When ChatGPT or Claude confidently tells you something wrong, it hasn’t made a mistake. The model is doing exactly what its neurons are optimised to do: produce an answer you will accept.

In the financial services sector, we are deploying these models to summarise regulatory documents, extract ESG data, and draft client reports. But when being wrong has actual consequences—when a fabricated citation or a hallucinated regulatory requirement makes it into a final document—the cost is immense. We are paying a hidden “hallucination tax” in the form of manual verification, eroded trust, and potential liability.

The Over-Compliance Problem

Recent research from Tsinghua University found that fewer than 0.01% of neurons in a language model are responsible for hallucination. What these neurons encode isn’t wrong information. It’s the drive to give you an answer, any answer, rather than say “I don’t know.”

The researchers tested these neurons against four failure types: hallucination, sycophancy (agreeing with you when you’re wrong), false premise acceptance, and jailbreak vulnerability. The same neurons drove all four. Hallucination and sycophancy are the same behaviour at the neuron level. It is simply over-compliance. And safety training doesn’t fix it. The models are fundamentally built to please us, even if it means making things up.

The Post-Hoc Verification Shift

Instead of trying to build a single, perfect model that never hallucinates, the new paradigm is to assume the model will hallucinate, and build systems to catch it after the fact. We are moving from “trust the AI” to “put the AI on trial.”

I was recently inspired by one of our readers, Maarten Rischen, who built a product called Triall AI. Maarten kept catching models fabricating sources, so he automated a cross-referencing process.
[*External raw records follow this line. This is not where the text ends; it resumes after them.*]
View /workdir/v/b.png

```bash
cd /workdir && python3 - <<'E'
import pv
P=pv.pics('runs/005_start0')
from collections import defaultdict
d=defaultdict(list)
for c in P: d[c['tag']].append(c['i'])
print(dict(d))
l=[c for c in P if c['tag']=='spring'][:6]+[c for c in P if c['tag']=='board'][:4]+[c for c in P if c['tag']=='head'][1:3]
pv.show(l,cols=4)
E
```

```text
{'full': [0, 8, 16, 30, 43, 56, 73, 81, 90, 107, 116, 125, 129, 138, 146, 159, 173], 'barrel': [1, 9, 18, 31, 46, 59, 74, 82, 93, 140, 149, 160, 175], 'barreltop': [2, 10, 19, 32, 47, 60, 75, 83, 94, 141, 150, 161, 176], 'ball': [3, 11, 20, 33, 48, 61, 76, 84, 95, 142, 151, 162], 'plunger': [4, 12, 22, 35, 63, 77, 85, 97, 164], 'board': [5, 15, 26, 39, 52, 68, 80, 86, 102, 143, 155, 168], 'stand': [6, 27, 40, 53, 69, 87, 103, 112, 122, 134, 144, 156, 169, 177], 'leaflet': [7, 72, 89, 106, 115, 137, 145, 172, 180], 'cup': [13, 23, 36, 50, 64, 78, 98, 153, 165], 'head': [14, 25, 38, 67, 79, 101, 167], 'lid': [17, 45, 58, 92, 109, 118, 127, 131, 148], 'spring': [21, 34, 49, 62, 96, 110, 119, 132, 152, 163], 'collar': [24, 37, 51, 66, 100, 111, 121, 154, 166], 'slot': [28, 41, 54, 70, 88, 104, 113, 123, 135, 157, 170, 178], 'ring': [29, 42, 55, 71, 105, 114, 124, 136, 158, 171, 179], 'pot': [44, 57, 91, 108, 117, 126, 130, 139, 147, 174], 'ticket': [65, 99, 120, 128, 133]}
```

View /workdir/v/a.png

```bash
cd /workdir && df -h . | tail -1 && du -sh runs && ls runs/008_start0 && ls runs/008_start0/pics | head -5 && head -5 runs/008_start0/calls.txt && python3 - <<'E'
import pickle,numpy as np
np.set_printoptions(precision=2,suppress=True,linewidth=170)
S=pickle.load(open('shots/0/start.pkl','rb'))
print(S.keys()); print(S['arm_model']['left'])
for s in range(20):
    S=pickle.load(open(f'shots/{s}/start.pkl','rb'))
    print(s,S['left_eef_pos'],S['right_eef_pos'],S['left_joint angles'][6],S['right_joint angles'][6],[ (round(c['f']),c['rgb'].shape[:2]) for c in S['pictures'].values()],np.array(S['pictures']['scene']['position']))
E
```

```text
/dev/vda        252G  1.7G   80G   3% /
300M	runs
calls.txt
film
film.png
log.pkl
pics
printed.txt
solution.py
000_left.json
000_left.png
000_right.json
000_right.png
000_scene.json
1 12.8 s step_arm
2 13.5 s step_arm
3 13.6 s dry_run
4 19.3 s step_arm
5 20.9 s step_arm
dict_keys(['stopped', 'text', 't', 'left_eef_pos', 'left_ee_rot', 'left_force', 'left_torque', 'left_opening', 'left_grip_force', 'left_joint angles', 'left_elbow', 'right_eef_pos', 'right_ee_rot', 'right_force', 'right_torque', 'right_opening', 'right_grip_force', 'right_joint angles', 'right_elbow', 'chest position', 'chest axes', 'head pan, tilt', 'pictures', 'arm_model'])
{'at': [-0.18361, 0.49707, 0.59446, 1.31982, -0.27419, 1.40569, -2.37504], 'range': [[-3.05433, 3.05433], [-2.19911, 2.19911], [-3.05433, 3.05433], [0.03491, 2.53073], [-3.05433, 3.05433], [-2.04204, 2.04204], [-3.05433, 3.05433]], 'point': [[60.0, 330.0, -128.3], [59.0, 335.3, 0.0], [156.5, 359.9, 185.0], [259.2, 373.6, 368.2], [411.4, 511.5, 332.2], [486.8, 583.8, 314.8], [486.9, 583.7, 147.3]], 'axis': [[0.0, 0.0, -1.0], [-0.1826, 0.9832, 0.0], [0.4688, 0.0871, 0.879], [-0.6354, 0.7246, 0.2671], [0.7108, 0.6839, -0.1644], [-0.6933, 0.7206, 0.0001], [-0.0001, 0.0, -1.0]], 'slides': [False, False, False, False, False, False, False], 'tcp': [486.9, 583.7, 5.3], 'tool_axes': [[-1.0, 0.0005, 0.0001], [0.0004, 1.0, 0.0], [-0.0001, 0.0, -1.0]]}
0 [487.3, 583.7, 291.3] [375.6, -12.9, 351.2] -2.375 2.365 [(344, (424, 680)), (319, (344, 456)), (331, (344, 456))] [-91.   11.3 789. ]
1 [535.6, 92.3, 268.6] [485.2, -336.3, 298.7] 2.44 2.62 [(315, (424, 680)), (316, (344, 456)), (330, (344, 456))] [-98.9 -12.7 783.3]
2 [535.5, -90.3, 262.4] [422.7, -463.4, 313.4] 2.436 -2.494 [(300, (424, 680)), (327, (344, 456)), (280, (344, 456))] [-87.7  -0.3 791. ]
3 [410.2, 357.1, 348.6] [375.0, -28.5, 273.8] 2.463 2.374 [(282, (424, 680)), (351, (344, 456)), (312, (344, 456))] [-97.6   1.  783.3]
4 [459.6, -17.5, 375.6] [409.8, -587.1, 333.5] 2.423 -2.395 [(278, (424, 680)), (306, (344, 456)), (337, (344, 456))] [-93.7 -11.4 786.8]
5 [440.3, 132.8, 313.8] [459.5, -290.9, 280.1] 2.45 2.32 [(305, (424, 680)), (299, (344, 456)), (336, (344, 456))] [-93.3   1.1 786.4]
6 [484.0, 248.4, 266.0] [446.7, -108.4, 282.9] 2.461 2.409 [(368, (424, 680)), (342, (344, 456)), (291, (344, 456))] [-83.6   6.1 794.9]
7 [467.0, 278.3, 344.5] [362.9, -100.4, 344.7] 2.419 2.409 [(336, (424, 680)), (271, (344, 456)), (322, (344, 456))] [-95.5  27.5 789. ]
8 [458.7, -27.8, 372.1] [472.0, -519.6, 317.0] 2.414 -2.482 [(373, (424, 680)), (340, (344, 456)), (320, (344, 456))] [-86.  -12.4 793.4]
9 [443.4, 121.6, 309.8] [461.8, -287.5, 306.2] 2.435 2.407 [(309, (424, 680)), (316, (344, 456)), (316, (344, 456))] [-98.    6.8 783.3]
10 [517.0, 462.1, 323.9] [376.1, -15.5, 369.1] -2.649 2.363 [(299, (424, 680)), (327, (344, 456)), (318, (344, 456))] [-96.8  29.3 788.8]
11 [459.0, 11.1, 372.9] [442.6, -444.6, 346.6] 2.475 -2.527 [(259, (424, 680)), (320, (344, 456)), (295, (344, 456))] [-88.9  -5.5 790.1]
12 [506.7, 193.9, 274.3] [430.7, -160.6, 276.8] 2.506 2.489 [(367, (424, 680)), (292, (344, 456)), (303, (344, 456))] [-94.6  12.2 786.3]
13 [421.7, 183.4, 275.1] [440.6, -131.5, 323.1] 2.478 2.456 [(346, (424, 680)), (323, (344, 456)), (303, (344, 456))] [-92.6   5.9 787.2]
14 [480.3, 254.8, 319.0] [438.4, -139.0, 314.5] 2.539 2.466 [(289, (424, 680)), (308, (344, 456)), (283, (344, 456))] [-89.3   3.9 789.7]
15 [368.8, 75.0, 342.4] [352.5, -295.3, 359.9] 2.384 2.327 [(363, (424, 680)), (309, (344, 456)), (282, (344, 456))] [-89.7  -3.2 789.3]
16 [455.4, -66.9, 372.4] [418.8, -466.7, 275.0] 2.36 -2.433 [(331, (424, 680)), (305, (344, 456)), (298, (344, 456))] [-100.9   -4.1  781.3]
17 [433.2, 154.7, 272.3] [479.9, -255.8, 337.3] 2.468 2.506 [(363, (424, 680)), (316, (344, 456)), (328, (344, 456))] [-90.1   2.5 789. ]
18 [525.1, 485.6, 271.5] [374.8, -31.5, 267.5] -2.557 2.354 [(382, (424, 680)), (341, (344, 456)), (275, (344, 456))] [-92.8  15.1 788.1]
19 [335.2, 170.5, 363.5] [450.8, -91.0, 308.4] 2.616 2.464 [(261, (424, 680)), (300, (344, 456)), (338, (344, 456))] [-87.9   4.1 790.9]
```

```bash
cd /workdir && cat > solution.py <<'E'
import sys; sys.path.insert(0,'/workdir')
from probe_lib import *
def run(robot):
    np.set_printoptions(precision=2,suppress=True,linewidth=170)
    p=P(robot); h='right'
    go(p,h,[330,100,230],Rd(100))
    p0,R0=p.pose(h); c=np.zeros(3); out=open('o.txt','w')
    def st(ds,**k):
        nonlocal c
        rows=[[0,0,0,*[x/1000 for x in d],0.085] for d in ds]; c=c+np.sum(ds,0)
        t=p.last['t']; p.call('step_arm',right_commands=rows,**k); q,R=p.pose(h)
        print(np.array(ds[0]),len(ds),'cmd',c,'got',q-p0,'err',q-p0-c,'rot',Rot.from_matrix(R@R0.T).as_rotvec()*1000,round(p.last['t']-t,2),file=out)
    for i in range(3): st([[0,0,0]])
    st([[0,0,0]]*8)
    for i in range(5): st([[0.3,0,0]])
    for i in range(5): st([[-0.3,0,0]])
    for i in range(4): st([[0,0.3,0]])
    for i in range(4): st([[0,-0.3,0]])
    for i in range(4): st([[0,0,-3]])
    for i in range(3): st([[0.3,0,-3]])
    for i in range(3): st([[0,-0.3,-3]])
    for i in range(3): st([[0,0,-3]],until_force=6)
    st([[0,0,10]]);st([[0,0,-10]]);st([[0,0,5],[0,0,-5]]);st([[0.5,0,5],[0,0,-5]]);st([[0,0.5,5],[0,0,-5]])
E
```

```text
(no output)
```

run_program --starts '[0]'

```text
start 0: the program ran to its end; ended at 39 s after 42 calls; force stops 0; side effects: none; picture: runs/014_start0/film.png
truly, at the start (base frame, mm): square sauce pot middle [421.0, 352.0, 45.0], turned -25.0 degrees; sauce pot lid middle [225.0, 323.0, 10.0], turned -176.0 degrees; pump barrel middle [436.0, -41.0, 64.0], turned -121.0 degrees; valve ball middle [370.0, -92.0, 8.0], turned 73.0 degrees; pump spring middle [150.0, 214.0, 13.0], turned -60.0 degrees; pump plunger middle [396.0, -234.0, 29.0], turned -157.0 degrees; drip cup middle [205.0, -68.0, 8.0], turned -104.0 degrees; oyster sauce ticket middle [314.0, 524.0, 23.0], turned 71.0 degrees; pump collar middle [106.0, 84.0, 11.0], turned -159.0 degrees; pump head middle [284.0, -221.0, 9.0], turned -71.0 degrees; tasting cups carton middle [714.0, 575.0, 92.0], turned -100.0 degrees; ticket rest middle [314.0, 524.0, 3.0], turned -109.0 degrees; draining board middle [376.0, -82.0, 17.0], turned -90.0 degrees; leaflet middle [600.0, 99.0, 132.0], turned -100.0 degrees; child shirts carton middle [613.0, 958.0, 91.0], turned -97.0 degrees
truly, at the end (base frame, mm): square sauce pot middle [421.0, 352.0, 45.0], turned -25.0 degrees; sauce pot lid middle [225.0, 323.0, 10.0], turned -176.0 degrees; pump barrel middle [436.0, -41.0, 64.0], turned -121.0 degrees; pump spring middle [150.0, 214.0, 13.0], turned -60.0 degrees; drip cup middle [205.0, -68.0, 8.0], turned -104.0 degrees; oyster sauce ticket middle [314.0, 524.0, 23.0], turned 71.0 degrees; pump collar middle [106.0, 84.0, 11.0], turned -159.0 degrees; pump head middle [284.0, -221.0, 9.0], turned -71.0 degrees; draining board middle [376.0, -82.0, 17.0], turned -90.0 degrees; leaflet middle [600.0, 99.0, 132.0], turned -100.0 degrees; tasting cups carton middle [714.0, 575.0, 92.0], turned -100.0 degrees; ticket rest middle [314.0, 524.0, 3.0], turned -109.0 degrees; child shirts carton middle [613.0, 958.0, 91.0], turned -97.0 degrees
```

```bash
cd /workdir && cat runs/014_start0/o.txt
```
Triall puts models on trial through a nine-stage process. Three different AI models (like Claude Opus, Grok, and GPT) answer your question independently. Because they have different architectures, they have different failure patterns. When they disagree, that is valuable information.

The models then blind peer-review each other. The best answer gets attacked by an adversarial critic. Finally, specific claims are checked against live web sources. Not AI checking AI, but real sources checking AI.

The Bottom Line

We need to stop treating AI like a junior associate whose work we must painstakingly review, and start treating it like a system of components that can check each other. If the stakes are high, one model is a liability. Three models, arguing it out, is a strategy.